The mother of a 20-month-old boy has been found guilty, along with her former boyfriend, of charges related to her son’s horrific and painful death.
At the London courthouse on Thursday, a judge found Amanda Dumont and Scott Bakker guilty of criminal negligence causing death and failing to provide the necessaries of life in the death of Dumont’s son Ryker Daponte-Michaud. He died of dehydration and shock in May 2014, three days after suffering severe burns when a cup of scalding hot coffee spilled on him.
The charges stemmed from allegations that Dumont and Bakker did not seek medical attention for Ryker.
"This was a tragic and needless death. Proper medical intervention undoubtedly would have saved [Ryker's] life," Justice Renne Pomerance told the court.
In delivering her verdict, Pomerance was particularly critical of Dumont. She stated "I do not accept Ms. Dumont's evidence as true... she took great pains to distance herself from anything incriminating even when her testimony was implausible."
The 31-year-old mother of four had testified that Ryker's burns were "pink" and looked "like a little sunburn" and that he was walking around and giggling shortly after being scalded. She also testified that Bakker was a violent, controlling partner who prevented her from checking on her son. However, testimony from two doctors and photo evidence contradicted her description of the severity of Ryker's injuries. Video of Dumont and Bakker in holding cells after their arrests showed Bakker as submissive as Dumont berated him, Pomerance noted.
An autopsy found Ryker had second and third degree burns over 25% of his body, on his upper legs, genitals, back, and buttocks.

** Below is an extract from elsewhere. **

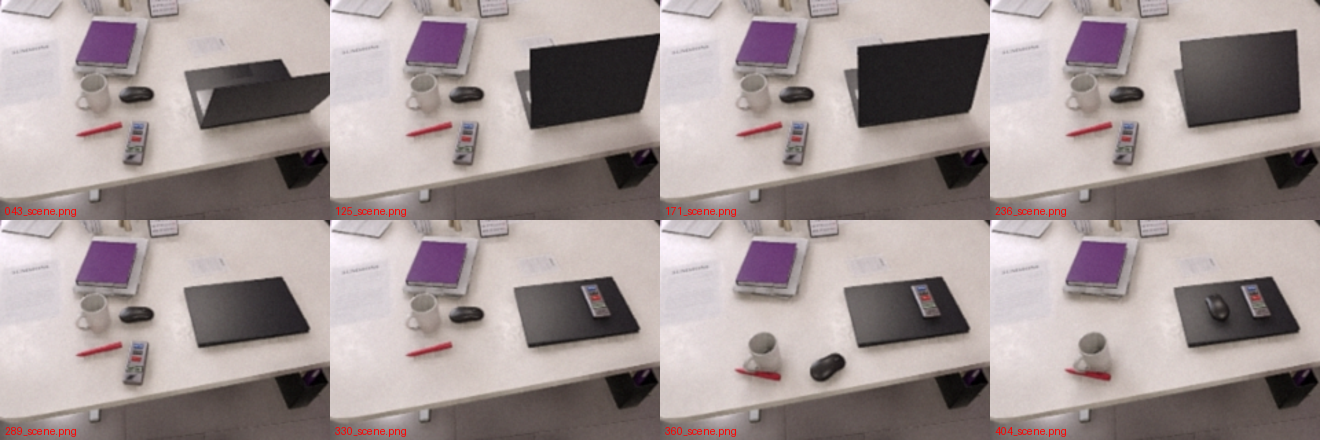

Pomerance said photo evidence of his burns showed they were "severe and grotesque." Had he been taken to hospital his chance of survival would have exceeded 95%.
Despite downplaying Ryker's injuries, Dumont was instructed by her mother, grandmother, and half brother to take the child to a doctor. At one point, the couple told Dumont's grandmother over the phone that they had taken Ryker to a clinic and were getting him medical creams at a pharmacy. The clinic they said they went to was closed on the day they claimed to have gone.
Bakker did not testify at trial but his defence argued that, since he was not the child's father, he had no legal duty to provide care. Pomerance found otherwise. She noted Bakker lived with Dumont, was Ryker's primary care-giver in Dumont's absence, was called "dad" by the toddler, and often referred to him as his son.
"[Bakker] was complicit in the decision not to take Ryker to hospital," Pomerance told the court.
Court also heard the Children's Aid Society had been involved with the family prior to Ryker being scalded and that Dumont and Bakker had a history of drug use.
Neither Dumont or Bakker showed much emotion when the guilty verdict was delivered. Dumont sat in the prisoner's box hunched over with her head down. Bakker, in a separate prisoner's box, looked straight ahead, shaking his head slightly. He did not stand when Pomerance left the courtroom.
"He is not happy with the decision. I guess that is not a surprise," Bakker's lawyer Gord Cudmore said to reporters outside the courthouse.
Defence Lawyer Gord Cudmore speaks outside of the London courthouse, September 28, 2017. (Photo by Miranda Chant, Blackburn News)
Cudmore expressed a desire to move on to the sentencing phase as soon as possible as Bakker is being held in Sarnia in "intolerable conditions."
He said it is too soon to say whether Bakker will appeal the decision.
"We don't make that decision as a knee-jerk reaction," said Cudmore. "We will read the decision and consider [Pomerance's] reasons and whether or not there is any appealable grounds."
Dumont's lawyer Ken Marley called the guilty verdict "very disappointing " and said he was shocked by the judge's flat rejection of his client's testimony.
"I thought the manner in which she gave it was compelling and I thought there was enough evidence in the other evidence in the case that there was corroboration for it. Her honour disagreed," said Marley.
He went on to question whether the photo evidence of Ryker's burns weighed "too heavily" on the case and intends to launch an appeal.
"Anytime somebody is facing a sanction as serious as this one it is my responsibility to canvass with my client the possibility of an appeal," said Marley.
The maximum sentence for criminal negligence causing death is life in prison. Failing to provide the necessaries of life carries a maximum sentence of five years in prison.
A date for sentencing will be set October 17.